Feb 28th, 2016–Feb 29th, 2016

Alpine
Natural avalanches unlikely, human triggered possible.
Treeline
Natural avalanches unlikely, human triggered possible.
Below Treeline
Natural avalanches unlikely, human triggered possible.
Alpine
Natural avalanches possible, human triggered probable.
Treeline
Natural avalanches unlikely, human triggered possible.
Below Treeline
Natural avalanches unlikely, human triggered possible.
Alpine
Natural avalanches possible, human triggered probable.
Treeline
Natural avalanches unlikely, human triggered possible.
Below Treeline
Natural avalanches unlikely, human triggered possible.

Regions

Glacier.

Watch for increasing avalanche hazard as new snow load is added to the February 27 surface hoar/ crust weak layer.

Weather Forecast

A frontal system moves through the region today bringing moderate snowfall. 15cm of accumulation is expected by Monday morning. Strong SW winds with freezing levels climbing to 1700m this afternoon. Freezing levels drop on Monday as precipitation intensity declines. A second frontal system moves in on Tuesday bringing up to 20cm by late Thursday.

Snowpack Summary

8cm of new snow sits on a breakable crust on SE through W aspects and widespread surface hoar. Soft slabs in the upper 50cm can be found near ridge crests, but are more stubborn to move now. The February 10th surface hoar / sun crust is down 50-90cm and is much less reactive than a few days ago.

Avalanche Summary

No new activity was observed in the highway corridor.
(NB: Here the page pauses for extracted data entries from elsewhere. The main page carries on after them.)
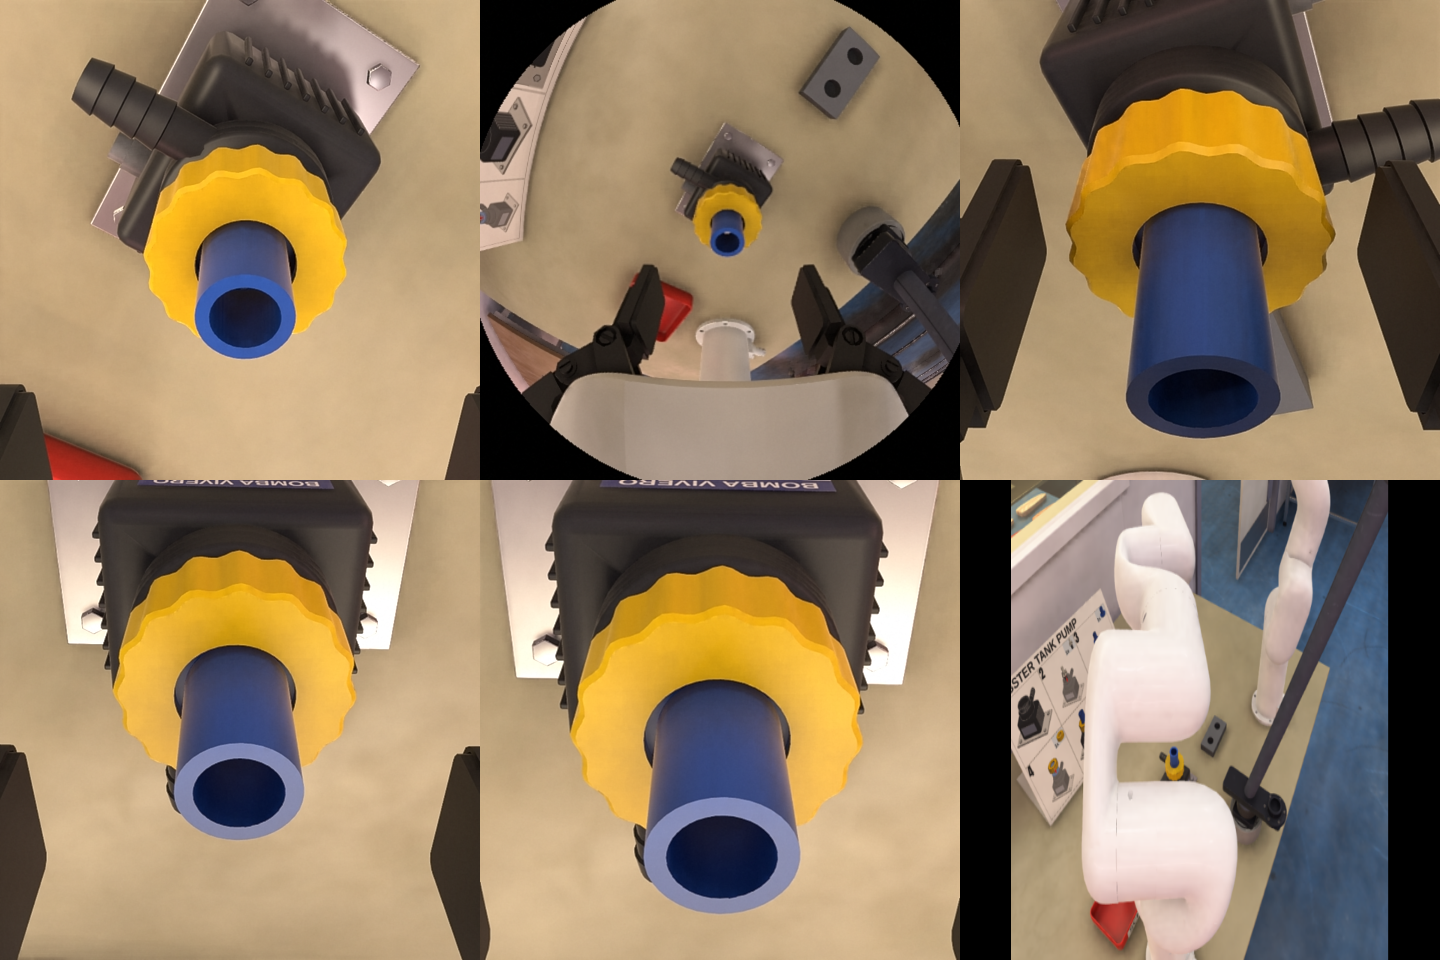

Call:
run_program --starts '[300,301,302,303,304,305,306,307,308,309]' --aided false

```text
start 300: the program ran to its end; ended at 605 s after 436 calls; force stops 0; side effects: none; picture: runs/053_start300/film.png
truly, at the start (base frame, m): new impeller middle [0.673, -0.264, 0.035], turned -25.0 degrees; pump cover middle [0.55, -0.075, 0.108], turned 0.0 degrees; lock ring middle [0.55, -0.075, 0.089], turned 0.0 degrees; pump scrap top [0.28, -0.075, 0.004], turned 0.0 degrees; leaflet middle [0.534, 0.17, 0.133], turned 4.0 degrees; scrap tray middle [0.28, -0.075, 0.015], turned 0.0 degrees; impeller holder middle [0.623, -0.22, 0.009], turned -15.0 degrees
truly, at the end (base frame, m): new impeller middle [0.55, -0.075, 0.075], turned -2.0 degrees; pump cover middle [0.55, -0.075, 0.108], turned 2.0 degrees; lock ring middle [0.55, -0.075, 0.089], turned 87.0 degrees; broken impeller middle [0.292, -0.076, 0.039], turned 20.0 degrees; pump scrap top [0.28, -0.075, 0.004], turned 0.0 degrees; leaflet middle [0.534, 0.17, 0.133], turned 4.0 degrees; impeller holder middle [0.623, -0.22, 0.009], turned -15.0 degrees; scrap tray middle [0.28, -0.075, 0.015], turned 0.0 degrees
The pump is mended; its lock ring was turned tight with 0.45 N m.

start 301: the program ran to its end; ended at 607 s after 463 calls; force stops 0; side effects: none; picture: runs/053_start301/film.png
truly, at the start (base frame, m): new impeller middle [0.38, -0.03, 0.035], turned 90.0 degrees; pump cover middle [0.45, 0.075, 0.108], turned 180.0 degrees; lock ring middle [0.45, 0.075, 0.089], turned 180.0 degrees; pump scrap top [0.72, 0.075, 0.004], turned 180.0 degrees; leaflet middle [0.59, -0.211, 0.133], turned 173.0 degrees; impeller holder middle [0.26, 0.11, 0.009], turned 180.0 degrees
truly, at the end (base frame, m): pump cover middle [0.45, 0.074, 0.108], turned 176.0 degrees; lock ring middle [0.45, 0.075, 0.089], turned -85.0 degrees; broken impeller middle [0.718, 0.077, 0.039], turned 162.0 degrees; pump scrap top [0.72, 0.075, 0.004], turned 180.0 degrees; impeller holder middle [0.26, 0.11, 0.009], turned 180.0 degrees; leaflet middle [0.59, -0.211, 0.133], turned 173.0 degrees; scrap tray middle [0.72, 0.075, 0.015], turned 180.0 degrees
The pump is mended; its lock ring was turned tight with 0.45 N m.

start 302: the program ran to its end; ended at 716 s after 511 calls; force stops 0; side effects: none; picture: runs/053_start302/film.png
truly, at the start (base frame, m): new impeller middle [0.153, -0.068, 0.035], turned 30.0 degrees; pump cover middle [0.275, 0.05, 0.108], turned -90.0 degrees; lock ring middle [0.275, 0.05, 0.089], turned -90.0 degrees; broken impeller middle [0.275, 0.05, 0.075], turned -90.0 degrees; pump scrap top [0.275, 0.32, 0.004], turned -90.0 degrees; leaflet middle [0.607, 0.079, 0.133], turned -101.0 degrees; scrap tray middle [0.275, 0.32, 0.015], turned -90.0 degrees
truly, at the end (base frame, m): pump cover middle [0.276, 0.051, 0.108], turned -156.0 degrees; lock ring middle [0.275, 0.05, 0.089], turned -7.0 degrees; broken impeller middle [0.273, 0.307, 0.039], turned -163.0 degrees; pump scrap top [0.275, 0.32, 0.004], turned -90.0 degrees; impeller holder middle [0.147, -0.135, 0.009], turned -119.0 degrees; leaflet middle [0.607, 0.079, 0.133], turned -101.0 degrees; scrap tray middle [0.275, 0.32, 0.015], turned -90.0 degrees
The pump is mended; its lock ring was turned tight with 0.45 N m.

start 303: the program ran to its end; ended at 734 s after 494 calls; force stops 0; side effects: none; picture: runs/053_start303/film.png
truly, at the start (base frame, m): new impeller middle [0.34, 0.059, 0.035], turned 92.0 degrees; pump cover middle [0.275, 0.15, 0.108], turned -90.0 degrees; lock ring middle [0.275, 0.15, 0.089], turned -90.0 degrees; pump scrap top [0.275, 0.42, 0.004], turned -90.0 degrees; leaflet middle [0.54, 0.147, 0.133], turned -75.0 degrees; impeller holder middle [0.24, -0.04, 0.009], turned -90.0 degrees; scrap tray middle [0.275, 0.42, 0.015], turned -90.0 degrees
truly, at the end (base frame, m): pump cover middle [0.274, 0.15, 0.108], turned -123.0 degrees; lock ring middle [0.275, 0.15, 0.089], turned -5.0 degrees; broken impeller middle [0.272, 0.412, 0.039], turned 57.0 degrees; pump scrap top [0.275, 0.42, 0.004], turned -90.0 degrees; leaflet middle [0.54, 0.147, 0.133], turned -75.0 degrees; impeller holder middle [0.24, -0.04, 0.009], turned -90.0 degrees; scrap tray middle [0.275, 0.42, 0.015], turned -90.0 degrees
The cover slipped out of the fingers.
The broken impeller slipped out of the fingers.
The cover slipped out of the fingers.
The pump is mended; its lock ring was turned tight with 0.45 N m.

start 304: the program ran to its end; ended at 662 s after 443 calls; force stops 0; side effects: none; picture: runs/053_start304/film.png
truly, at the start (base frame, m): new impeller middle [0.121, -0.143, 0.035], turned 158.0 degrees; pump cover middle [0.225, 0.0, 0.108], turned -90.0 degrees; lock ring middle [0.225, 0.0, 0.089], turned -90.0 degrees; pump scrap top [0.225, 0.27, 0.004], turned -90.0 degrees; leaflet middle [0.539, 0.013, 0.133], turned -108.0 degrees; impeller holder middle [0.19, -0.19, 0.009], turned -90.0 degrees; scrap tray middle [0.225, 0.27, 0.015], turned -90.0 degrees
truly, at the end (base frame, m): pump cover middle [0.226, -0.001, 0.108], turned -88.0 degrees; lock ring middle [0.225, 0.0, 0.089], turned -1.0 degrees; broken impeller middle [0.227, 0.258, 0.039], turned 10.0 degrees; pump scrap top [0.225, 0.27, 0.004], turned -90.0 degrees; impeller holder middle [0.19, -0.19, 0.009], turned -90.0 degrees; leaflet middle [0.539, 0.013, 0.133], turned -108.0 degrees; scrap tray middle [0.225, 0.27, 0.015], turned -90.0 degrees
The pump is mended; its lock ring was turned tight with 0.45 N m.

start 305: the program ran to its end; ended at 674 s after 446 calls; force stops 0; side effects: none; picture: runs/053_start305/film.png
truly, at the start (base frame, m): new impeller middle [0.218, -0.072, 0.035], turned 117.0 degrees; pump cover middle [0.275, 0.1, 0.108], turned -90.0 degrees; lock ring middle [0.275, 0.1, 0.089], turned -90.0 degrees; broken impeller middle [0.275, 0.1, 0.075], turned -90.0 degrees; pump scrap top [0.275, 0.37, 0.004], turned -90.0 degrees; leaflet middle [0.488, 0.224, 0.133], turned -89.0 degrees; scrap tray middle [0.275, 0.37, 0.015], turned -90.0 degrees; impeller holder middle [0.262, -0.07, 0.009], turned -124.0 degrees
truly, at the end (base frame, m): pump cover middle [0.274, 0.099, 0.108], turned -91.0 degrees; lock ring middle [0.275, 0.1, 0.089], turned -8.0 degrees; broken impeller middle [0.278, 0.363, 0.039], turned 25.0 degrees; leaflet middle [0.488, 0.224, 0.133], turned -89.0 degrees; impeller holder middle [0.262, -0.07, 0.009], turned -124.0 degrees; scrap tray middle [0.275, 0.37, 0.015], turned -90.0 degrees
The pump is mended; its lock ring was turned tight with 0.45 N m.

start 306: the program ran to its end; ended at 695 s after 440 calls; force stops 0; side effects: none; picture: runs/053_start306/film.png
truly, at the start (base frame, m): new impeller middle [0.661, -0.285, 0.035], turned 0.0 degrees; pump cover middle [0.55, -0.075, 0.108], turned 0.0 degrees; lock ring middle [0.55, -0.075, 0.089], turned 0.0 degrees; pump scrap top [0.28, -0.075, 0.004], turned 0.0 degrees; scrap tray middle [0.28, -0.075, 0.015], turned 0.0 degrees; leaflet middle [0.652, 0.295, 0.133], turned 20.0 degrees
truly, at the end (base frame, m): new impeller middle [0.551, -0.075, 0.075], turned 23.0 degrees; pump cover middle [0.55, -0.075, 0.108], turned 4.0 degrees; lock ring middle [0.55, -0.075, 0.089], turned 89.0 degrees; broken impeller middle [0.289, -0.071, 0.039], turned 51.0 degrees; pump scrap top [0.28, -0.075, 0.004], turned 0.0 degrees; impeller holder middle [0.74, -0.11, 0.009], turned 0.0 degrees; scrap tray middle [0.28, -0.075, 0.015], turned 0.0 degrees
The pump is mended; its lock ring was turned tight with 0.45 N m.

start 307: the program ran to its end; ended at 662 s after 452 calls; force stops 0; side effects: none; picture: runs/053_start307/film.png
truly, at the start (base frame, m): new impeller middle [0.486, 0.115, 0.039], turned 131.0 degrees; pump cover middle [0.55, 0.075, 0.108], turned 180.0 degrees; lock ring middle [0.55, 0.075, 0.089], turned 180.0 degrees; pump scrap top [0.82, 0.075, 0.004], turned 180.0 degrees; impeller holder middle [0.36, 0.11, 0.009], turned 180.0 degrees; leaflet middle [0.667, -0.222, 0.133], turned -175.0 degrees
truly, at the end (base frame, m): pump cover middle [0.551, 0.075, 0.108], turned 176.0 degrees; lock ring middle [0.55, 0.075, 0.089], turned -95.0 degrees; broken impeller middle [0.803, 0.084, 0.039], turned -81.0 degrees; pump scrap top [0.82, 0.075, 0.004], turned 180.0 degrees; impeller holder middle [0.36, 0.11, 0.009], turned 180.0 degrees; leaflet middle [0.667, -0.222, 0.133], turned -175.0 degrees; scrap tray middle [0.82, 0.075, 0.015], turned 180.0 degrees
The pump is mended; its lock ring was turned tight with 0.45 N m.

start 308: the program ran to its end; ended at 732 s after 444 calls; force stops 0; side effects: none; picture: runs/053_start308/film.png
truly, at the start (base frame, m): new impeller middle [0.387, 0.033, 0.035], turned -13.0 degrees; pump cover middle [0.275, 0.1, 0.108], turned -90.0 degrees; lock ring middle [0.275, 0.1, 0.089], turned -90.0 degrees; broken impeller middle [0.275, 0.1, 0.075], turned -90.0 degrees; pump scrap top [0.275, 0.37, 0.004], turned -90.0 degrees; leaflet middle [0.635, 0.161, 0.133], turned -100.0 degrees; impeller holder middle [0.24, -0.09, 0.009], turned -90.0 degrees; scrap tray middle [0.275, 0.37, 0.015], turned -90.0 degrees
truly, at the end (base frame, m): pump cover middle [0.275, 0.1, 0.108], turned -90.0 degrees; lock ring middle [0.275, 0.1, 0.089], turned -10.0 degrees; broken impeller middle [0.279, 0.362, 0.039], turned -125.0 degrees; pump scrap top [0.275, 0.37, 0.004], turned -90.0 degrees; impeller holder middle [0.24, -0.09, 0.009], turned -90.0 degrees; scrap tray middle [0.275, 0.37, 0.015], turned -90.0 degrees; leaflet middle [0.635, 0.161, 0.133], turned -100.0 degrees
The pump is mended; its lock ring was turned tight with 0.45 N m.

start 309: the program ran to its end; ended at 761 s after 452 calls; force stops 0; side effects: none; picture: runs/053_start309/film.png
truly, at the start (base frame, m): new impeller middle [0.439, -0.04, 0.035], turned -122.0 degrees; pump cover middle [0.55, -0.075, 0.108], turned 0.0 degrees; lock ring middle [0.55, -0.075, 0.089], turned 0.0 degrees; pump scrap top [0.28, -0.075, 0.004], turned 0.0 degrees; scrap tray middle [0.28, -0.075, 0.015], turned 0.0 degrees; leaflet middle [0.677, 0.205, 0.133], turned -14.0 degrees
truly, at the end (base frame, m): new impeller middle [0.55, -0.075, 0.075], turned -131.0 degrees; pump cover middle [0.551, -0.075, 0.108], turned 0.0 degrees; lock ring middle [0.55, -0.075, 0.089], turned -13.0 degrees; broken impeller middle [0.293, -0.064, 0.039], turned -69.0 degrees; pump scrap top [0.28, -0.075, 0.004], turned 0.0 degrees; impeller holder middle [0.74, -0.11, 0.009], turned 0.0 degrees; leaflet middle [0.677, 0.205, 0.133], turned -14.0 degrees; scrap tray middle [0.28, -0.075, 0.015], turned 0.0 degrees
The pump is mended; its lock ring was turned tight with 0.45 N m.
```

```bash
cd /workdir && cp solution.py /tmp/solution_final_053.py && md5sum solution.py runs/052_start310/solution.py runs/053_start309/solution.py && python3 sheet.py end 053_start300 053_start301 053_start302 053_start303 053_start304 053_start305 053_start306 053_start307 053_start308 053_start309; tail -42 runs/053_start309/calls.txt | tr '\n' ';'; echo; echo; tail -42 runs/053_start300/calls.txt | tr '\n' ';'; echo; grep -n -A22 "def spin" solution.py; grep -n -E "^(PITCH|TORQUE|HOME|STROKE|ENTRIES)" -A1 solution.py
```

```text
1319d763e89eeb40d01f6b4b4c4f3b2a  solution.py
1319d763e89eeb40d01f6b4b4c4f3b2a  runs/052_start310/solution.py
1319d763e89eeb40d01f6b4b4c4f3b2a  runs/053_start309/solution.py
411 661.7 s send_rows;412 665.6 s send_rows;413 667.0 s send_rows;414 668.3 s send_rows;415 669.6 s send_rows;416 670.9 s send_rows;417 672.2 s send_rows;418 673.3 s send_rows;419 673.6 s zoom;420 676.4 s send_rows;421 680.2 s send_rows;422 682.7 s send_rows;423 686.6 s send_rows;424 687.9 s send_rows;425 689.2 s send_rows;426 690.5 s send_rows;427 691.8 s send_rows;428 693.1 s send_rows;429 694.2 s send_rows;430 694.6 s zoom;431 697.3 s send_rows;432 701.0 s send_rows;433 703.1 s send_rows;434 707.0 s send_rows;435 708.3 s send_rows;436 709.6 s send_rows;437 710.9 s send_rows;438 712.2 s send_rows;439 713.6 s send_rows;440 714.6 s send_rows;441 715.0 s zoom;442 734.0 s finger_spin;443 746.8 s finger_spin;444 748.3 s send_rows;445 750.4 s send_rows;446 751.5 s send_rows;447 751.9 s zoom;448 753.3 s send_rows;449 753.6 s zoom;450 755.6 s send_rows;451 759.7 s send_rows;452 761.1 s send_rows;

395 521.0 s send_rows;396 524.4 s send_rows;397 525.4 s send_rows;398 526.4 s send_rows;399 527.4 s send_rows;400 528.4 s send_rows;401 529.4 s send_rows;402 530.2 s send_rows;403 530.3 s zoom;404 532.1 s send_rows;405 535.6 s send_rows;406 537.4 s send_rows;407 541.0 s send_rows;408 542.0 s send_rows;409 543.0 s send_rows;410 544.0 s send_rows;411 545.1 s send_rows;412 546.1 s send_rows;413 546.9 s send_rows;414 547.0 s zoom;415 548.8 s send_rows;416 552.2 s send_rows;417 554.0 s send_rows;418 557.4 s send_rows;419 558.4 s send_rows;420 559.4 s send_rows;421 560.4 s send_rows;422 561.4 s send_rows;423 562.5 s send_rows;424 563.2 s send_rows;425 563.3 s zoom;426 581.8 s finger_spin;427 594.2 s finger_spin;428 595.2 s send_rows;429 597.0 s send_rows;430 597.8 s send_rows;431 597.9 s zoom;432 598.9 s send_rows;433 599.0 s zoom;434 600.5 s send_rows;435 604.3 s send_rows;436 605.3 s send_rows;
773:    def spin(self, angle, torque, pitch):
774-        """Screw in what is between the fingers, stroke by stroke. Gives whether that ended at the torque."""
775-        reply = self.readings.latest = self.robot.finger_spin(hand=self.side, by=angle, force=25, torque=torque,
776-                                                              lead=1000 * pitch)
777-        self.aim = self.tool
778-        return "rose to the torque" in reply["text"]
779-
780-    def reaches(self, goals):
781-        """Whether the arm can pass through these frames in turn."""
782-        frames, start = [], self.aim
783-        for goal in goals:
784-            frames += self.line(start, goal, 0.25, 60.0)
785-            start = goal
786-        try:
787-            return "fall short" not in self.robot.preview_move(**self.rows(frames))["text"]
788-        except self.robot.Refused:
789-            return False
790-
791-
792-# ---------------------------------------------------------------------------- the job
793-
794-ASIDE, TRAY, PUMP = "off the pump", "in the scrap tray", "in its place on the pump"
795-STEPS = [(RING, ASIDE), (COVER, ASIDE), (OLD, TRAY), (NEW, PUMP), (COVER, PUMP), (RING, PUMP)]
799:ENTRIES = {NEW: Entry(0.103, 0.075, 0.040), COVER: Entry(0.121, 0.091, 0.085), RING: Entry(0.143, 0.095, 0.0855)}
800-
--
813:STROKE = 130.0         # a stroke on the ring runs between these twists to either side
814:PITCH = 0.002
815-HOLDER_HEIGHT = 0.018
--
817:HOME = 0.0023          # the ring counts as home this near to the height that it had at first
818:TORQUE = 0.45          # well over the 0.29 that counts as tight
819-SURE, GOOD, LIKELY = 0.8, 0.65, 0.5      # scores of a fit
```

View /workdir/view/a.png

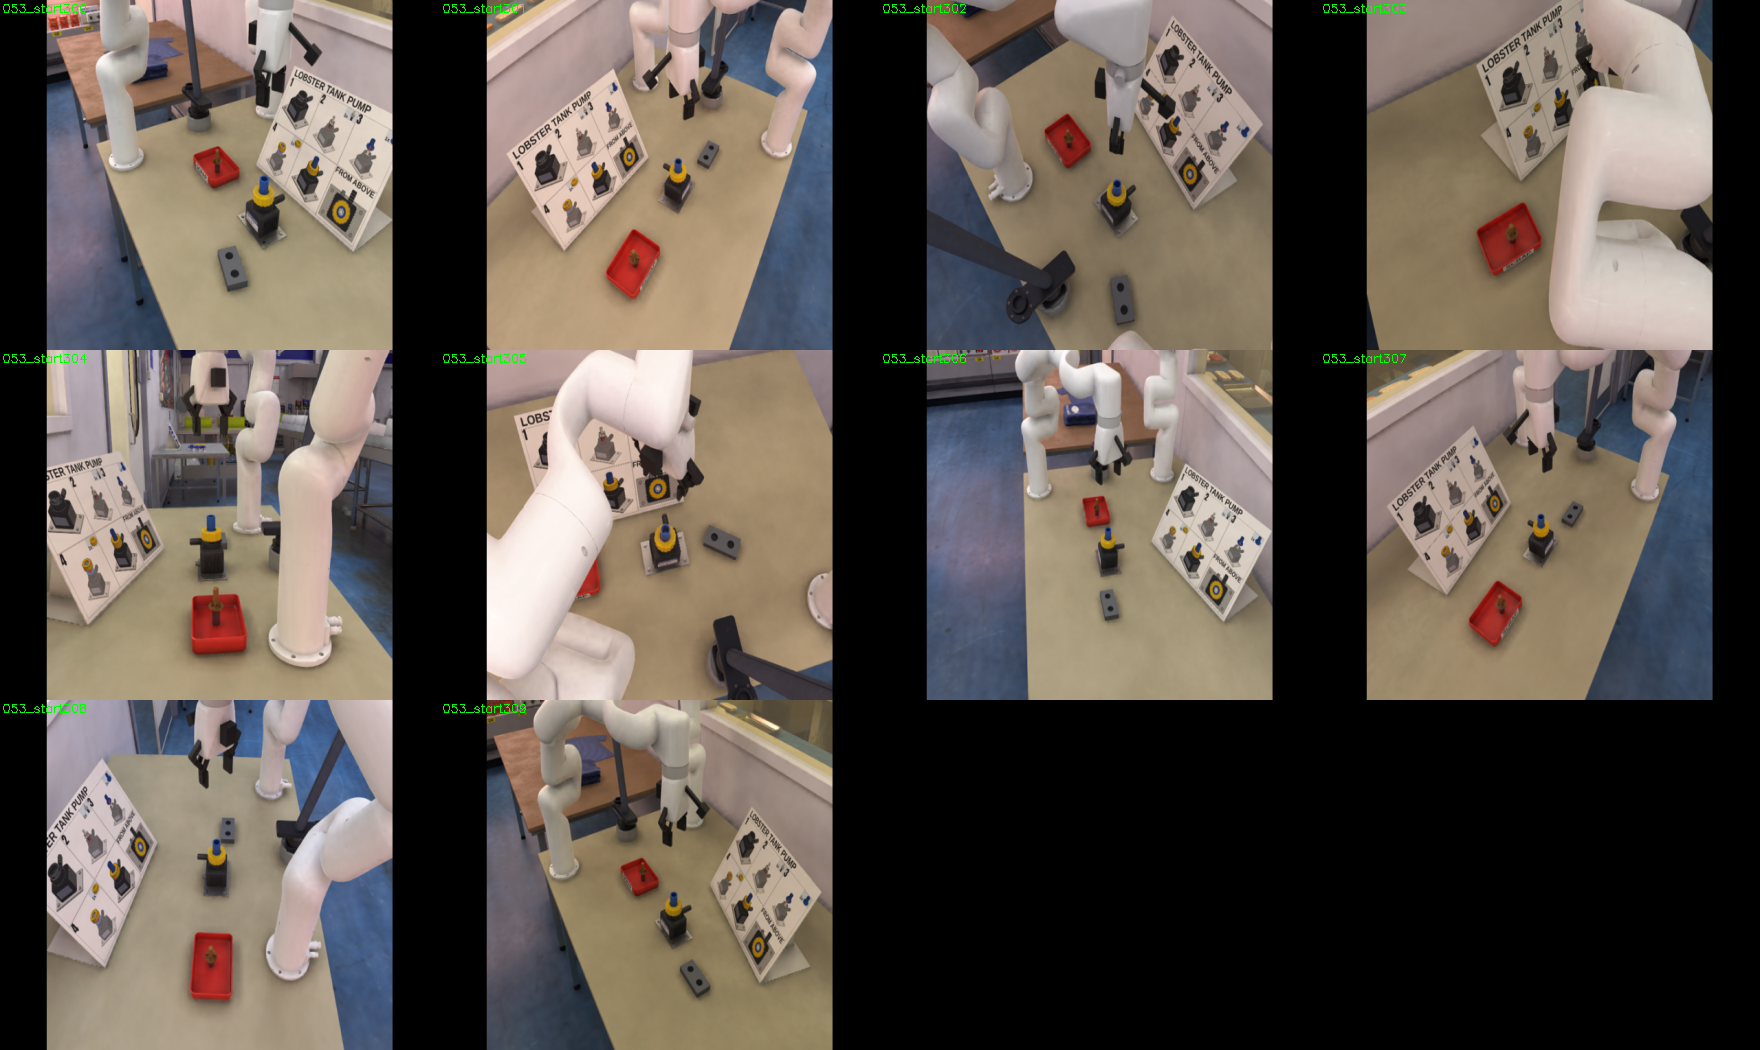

We received a report of a skier triggered size 1 soft slab avalanche in Balu Pass, failing 10cm down on the February 27 surface hoar layer.

Confidence

Intensity of incoming weather systems is uncertain

Problems

Storm Slabs

Storm Slab avalanches are the release of a cohesive layer (a slab) of new snow that breaks within new snow or on the old snow surface. Storm-slabs typically last between a few hours and few days (following snowfall). Storm-slabs that form over a persistent weak layer (surface hoar, depth hoar, or near-surface facets) may be termed Persistent Slabs or may develop into Persistent Slabs.

Persistent Slabs

Persistent Slab avalanches are the release of a cohesive layer of snow (a slab) in the middle to upper snowpack, when the bond to an underlying persistent weak layer breaks. Persistent layers include: surface hoar, depth hoar, near-surface facets, or faceted snow. Persistent weak layers can continue to produce avalanches for days, weeks or even months, making them especially dangerous and tricky. As additional snow and wind events build a thicker slab on top of the persistent weak layer, this avalanche problem may develop into a Deep Persistent Slab.